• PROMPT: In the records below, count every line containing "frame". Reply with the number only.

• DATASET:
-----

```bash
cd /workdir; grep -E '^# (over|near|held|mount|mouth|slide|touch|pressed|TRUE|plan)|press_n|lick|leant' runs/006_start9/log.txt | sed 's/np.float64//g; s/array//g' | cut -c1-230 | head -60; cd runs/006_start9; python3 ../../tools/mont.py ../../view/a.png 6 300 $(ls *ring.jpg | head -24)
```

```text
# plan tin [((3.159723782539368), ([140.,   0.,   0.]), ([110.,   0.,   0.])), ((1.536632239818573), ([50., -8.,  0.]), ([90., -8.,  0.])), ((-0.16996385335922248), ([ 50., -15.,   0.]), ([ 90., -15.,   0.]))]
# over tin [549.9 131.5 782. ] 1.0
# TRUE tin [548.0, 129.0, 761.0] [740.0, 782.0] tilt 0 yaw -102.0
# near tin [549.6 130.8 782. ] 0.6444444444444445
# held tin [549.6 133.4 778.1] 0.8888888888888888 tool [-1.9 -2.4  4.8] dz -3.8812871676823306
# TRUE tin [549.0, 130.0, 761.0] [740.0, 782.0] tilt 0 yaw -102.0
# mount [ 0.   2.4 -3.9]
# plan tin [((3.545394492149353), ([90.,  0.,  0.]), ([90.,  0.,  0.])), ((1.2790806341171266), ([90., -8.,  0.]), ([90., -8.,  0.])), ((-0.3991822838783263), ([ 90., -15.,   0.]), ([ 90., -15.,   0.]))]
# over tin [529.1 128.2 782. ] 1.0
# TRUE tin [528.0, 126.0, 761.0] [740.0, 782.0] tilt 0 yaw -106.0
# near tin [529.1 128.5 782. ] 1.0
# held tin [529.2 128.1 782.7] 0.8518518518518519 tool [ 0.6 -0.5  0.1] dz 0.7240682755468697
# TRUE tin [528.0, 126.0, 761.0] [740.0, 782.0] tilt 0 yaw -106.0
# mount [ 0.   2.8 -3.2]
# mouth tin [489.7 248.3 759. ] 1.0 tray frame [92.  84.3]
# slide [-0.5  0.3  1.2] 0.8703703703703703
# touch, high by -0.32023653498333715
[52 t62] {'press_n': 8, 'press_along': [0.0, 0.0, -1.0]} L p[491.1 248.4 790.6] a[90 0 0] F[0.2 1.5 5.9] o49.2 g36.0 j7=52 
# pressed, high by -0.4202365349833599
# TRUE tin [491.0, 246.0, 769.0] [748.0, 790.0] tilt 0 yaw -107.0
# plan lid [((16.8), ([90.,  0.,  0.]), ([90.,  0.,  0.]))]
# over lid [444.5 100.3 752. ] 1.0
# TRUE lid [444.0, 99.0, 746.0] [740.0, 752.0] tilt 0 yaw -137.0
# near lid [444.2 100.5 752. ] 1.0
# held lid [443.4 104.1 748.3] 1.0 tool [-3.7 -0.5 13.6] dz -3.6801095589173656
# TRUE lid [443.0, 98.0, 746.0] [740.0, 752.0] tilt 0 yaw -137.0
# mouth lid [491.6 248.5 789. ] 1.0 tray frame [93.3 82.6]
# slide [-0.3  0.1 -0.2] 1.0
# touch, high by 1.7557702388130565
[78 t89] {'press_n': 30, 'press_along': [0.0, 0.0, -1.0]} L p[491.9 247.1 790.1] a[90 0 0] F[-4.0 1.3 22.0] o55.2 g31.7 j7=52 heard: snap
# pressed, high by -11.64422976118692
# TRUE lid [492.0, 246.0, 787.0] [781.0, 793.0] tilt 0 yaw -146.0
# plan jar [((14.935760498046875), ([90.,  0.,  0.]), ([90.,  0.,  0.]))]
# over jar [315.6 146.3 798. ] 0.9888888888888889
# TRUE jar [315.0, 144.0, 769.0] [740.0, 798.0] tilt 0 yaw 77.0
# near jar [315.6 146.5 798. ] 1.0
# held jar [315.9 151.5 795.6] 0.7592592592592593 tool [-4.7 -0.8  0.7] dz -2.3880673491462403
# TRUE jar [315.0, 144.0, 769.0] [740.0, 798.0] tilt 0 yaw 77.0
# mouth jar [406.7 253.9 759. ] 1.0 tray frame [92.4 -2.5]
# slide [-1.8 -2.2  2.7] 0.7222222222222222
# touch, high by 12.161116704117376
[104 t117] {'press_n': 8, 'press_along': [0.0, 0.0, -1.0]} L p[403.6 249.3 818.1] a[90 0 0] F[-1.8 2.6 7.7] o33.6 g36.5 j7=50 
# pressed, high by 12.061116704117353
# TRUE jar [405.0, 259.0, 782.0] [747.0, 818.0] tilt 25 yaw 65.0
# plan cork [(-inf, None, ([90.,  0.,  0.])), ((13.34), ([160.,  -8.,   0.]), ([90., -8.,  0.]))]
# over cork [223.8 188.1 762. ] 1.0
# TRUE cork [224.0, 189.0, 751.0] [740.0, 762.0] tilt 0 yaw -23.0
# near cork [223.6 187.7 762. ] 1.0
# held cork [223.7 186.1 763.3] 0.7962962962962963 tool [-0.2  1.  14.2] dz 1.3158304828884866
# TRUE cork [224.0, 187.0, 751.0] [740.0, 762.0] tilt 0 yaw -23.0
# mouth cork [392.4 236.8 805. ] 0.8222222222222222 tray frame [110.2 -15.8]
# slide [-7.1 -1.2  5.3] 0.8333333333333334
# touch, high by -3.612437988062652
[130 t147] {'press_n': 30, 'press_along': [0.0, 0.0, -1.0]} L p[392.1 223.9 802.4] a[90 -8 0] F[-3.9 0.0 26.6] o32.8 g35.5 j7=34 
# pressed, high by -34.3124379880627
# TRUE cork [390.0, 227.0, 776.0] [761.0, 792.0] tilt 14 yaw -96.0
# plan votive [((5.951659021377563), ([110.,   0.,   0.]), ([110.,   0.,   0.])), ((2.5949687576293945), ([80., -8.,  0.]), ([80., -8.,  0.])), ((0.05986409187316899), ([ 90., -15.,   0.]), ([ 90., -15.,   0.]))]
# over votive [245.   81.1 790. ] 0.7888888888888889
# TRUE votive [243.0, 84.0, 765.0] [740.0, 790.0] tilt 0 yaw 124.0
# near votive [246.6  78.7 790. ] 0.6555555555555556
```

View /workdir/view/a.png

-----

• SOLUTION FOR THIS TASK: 4